For Colored Girls

ForColored Girls castAWESOME!







These are all words I’d use to describe last week’s performances of For Colored Girls. I was able to witness a local cast transform the bodies, voices and movements into powerful, meaningful roles.  Although their costumes were mainly simple long skirts and colorful t-shirts, when each person opened their mouth – you listened.

Whether the beat of the drum or the harmony to the melody, talent surrounded all walls of the KY Center.  The all female cast made you laugh, cry and question yourself whether you should laugh or cry.  My husband was glad we sat in the second row, because all men sitting in the front row were easy targets to incorporate into the scene.   It was entertaining to watch the guy sitting in front of us have the entire cast vocalize their frustrations to him.

And can you say full house?  Packed crowds every night to support an African American play, with African American actresses and an African American producer.  Rush Trowel, the brainchild behind the production, worked his magic and showed that Louisville can hold its own.

I loved meeting the cast after the show.  During the play I was intrigued by JD Green’s performance.  She transformed from a young girl to an angry man and she made me feel as if I never wanted to cross her.  To my surprise, this was her first acting opportunity.  

I was fortunate to sit close to Donna Mason during a group scene where she played a homeless person.

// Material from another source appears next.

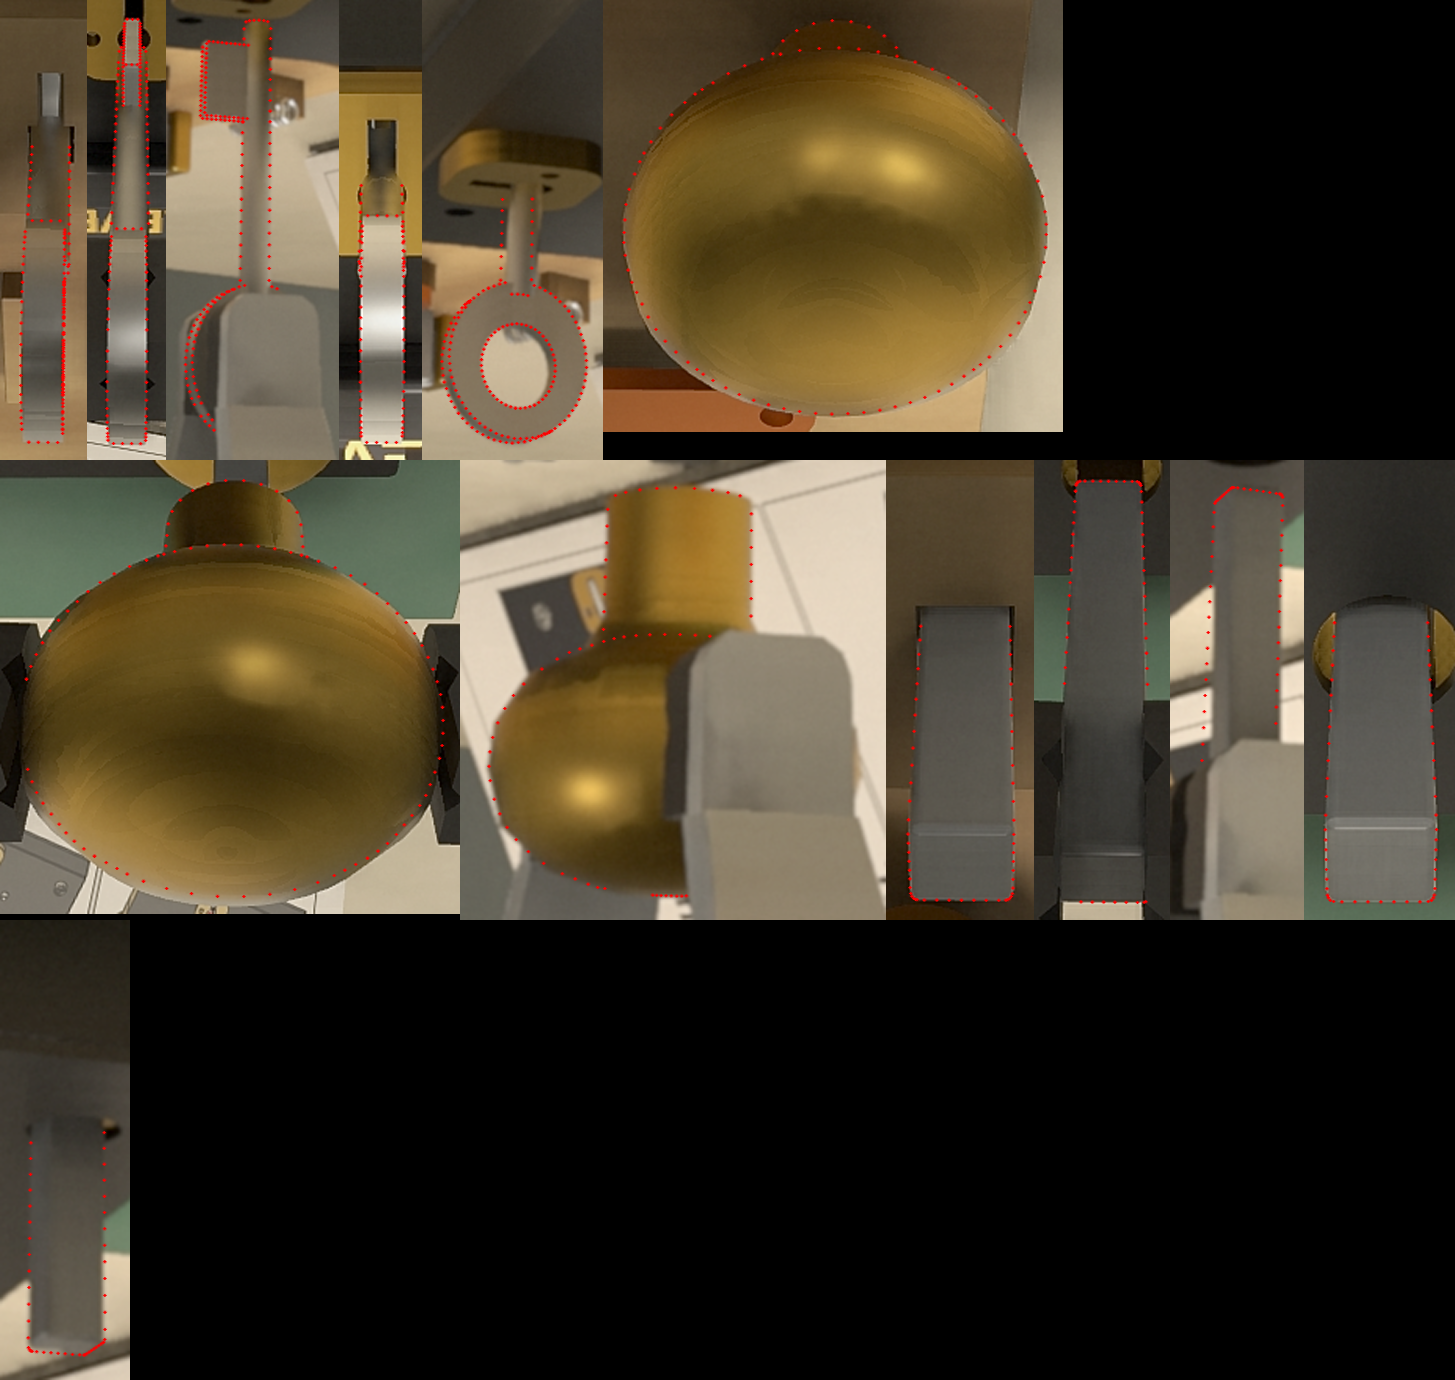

Most of what she did was off the cuff and not even a part of the main acting occurring, but everyone in our section was glued to her every subtle movement.

Anyone in the audience remembers the powerful ending headed by the amazingly talented Ebony Jordan.  She reached deep into her soul and pulled all of us in with her.  And we stayed with her.  And we felt her pain.  And we didn’t know what to do to make it better.

Local talent exists all over Louisville and we need to support avenues that showcase these people.  But the thing about it is, we all have talents.  Whether it’s theater, poetry, cooking, electronics, landscaping or teaching – we all have a gift.  Some of us are able to more visibly show our gifts.  Others are waiting for the right opportunity to shine. Just know, opportunity rarely comes and knocks on your door, you have to go knock on opportunity’s door.  Follow your dreams and opportunity will follow you!